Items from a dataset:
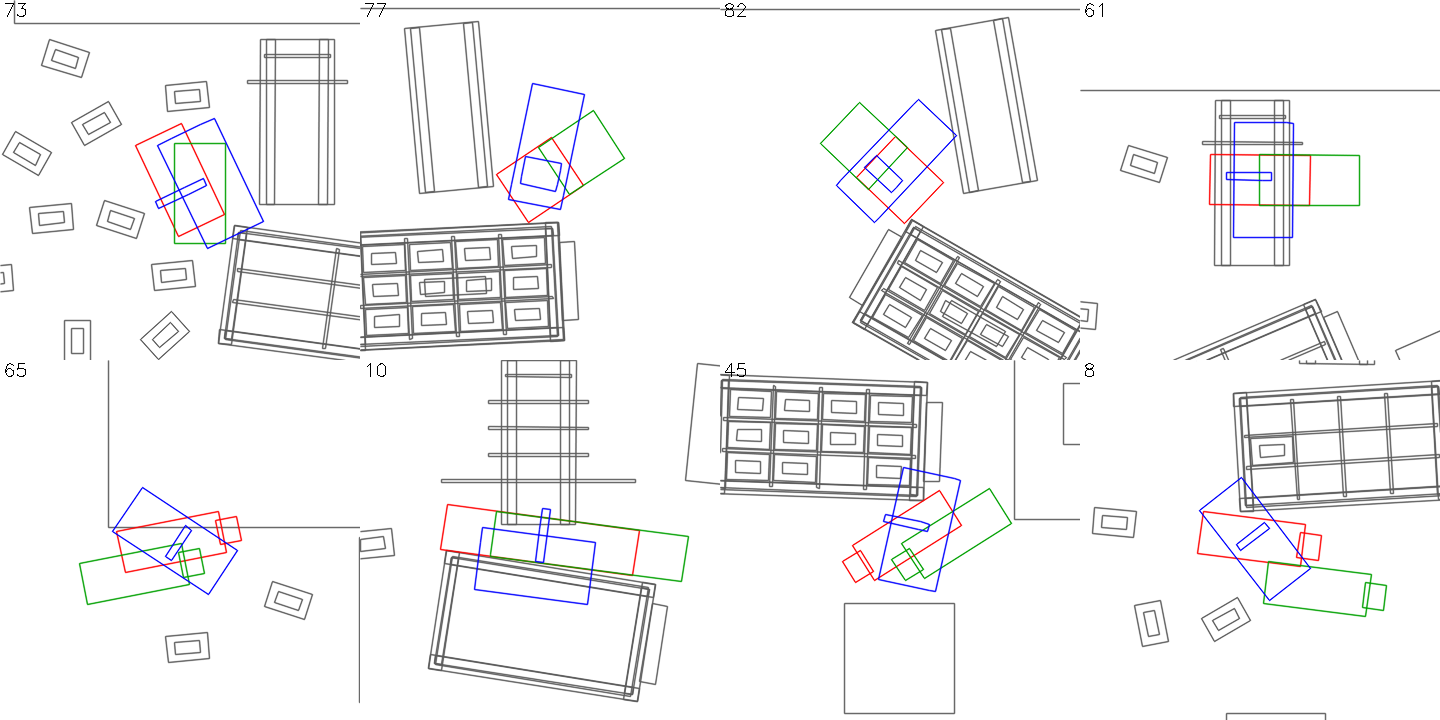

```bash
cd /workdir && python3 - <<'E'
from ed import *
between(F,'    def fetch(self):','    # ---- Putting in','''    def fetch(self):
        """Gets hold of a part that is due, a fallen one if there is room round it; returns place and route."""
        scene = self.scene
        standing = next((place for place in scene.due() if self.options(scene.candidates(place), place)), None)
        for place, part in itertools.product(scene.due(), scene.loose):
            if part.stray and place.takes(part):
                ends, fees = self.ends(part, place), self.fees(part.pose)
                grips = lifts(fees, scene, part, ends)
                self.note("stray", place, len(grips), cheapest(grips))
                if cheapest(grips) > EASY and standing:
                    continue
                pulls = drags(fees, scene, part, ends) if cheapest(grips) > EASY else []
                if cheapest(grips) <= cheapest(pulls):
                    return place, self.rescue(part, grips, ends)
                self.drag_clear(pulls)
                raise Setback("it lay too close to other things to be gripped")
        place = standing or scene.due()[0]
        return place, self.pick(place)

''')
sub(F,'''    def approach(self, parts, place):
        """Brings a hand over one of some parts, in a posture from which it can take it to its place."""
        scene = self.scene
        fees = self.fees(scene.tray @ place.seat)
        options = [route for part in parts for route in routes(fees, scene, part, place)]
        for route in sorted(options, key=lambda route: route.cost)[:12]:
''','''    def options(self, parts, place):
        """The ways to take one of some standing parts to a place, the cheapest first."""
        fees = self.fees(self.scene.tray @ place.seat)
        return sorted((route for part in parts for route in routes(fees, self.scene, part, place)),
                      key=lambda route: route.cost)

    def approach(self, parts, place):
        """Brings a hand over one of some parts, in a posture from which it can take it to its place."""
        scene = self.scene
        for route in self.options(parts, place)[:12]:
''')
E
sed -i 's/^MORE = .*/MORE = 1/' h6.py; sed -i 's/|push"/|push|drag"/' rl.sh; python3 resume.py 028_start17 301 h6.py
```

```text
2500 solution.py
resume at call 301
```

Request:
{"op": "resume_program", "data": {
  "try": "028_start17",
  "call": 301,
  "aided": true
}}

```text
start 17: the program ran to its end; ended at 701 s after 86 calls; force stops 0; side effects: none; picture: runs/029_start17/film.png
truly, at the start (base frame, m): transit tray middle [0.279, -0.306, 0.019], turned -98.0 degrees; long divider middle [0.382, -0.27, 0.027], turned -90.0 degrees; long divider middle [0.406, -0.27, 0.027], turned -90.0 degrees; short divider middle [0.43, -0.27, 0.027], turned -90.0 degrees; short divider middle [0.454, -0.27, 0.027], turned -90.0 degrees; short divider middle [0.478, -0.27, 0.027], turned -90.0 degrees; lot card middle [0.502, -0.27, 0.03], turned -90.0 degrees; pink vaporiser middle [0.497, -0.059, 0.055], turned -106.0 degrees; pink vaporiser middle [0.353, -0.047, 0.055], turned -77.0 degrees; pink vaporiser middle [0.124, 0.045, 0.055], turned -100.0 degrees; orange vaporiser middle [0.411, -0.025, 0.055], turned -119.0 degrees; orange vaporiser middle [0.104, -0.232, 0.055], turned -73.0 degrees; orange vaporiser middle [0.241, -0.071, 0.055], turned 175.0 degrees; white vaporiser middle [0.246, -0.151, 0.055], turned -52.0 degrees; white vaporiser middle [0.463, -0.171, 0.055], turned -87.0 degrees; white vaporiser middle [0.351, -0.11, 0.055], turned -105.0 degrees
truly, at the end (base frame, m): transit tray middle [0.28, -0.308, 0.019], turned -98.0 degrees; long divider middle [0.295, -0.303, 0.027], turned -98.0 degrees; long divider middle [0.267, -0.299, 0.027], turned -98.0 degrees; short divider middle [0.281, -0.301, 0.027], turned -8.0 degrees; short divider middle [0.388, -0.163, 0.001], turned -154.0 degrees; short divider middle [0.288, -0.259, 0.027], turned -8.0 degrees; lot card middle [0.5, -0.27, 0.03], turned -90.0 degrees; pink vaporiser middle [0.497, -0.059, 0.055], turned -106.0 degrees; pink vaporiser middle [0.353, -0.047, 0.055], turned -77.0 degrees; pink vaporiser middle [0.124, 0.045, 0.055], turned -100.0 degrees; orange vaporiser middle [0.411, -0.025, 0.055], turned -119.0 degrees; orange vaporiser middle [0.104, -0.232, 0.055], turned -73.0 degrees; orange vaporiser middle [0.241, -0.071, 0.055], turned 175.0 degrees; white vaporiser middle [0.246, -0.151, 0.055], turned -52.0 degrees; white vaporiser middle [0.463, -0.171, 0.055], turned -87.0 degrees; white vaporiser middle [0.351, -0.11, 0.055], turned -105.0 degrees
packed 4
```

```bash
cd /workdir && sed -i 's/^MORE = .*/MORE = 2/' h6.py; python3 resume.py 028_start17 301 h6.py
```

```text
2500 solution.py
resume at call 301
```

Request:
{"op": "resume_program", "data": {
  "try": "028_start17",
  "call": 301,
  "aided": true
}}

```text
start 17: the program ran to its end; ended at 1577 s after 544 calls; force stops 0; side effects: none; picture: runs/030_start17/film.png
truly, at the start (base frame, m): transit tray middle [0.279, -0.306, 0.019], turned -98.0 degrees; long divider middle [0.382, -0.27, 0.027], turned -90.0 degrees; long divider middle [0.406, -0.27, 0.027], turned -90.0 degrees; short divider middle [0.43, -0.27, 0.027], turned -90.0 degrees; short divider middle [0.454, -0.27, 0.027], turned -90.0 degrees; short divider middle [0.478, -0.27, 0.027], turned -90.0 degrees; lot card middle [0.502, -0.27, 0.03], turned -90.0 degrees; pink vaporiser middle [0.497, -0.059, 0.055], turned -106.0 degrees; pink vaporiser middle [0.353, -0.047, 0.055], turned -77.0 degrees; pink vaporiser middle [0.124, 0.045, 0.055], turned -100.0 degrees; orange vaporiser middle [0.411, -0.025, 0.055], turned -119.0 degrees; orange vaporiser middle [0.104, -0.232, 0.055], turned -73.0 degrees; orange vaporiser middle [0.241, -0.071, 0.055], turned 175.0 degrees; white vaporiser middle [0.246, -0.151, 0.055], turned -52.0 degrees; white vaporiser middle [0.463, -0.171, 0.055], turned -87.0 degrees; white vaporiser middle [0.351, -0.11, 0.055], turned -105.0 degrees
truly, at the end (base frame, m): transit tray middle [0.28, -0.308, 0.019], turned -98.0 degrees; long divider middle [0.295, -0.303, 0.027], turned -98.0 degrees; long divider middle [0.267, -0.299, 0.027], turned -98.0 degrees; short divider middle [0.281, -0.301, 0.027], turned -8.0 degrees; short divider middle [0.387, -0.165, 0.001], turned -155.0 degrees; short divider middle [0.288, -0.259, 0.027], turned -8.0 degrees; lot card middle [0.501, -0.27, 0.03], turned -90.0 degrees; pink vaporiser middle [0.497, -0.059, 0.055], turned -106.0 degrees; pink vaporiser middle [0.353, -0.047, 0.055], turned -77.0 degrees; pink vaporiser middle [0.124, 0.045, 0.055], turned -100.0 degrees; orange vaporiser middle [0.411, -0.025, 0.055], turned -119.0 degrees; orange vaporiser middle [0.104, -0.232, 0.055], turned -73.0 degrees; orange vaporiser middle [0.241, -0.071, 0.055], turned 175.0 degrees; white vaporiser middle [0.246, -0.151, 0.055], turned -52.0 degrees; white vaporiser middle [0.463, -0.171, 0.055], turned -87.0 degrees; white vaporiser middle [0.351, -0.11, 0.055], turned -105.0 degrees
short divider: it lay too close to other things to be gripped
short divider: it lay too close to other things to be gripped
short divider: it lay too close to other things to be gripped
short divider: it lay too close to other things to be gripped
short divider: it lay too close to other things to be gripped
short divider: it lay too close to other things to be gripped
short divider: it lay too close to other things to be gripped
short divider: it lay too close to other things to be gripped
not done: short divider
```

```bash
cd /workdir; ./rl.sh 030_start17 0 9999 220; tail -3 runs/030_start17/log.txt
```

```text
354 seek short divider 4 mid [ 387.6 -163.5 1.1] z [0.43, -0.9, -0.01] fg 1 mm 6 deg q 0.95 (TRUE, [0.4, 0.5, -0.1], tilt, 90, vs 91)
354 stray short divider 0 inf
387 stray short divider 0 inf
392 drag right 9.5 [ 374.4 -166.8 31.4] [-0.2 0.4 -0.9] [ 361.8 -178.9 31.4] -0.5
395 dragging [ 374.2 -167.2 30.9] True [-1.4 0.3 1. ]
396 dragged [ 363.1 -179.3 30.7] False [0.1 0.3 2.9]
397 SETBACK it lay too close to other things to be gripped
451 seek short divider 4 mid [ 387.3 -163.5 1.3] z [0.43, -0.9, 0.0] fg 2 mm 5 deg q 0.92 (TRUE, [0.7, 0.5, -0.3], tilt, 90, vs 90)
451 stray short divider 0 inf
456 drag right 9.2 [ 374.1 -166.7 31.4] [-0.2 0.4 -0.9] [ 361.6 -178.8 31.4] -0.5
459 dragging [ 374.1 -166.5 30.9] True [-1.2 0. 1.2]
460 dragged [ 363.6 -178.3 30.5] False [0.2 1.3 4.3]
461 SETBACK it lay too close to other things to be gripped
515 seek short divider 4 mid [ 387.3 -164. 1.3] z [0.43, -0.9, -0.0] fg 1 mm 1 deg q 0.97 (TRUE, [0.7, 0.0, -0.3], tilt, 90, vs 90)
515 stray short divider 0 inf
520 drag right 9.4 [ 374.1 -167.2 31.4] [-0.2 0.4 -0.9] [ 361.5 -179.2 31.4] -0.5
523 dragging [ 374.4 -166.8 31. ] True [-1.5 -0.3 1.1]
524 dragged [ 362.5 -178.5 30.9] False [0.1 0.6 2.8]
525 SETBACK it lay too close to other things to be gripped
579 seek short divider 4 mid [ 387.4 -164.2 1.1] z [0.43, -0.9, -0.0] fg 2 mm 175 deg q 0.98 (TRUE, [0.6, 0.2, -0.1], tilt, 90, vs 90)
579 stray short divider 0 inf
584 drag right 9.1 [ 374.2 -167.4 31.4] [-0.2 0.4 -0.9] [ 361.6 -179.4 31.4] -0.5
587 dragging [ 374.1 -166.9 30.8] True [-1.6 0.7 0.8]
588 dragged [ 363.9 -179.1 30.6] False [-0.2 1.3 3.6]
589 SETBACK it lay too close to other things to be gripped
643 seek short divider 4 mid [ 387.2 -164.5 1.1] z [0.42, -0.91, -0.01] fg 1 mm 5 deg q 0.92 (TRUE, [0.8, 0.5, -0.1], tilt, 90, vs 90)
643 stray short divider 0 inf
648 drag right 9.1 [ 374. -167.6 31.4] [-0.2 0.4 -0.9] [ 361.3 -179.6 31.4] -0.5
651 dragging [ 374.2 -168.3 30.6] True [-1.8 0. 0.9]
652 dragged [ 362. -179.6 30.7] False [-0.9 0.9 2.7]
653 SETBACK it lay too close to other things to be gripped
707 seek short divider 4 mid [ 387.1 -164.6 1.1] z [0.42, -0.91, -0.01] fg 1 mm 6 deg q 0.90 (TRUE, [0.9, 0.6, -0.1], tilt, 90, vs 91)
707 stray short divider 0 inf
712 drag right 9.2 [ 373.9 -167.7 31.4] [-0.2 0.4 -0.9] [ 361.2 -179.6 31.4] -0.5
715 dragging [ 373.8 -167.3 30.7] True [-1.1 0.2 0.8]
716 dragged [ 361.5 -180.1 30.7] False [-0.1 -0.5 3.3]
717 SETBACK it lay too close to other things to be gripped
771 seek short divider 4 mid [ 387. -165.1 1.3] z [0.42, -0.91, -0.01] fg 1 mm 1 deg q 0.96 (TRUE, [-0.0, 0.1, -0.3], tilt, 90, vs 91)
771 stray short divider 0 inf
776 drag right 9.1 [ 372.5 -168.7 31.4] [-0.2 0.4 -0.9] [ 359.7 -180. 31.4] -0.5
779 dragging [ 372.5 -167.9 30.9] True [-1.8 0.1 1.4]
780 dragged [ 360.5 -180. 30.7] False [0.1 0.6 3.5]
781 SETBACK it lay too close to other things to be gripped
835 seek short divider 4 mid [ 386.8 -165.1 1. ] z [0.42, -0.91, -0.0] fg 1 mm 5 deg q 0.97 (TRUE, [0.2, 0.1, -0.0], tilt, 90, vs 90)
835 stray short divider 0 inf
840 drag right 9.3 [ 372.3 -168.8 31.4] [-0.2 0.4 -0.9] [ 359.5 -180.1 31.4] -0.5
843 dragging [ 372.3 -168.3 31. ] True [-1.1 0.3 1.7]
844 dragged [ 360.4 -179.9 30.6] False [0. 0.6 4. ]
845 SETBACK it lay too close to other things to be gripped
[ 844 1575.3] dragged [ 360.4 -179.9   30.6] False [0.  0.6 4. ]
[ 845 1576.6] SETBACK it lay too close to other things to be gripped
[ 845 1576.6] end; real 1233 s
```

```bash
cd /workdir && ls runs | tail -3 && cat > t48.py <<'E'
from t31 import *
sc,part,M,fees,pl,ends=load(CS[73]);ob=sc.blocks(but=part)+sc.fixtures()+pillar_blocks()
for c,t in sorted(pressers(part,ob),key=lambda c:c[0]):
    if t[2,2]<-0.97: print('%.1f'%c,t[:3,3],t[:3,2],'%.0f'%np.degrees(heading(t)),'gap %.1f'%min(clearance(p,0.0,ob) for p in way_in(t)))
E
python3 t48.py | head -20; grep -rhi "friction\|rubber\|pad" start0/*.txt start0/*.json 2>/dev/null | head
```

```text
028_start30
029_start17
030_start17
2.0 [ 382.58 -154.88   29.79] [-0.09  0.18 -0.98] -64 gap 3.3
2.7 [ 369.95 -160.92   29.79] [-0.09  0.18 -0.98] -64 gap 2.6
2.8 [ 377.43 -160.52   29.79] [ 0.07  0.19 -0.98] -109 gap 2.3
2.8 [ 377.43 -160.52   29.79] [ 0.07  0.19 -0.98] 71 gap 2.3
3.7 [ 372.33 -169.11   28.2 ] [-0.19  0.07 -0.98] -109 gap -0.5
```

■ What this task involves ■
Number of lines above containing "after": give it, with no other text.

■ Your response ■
2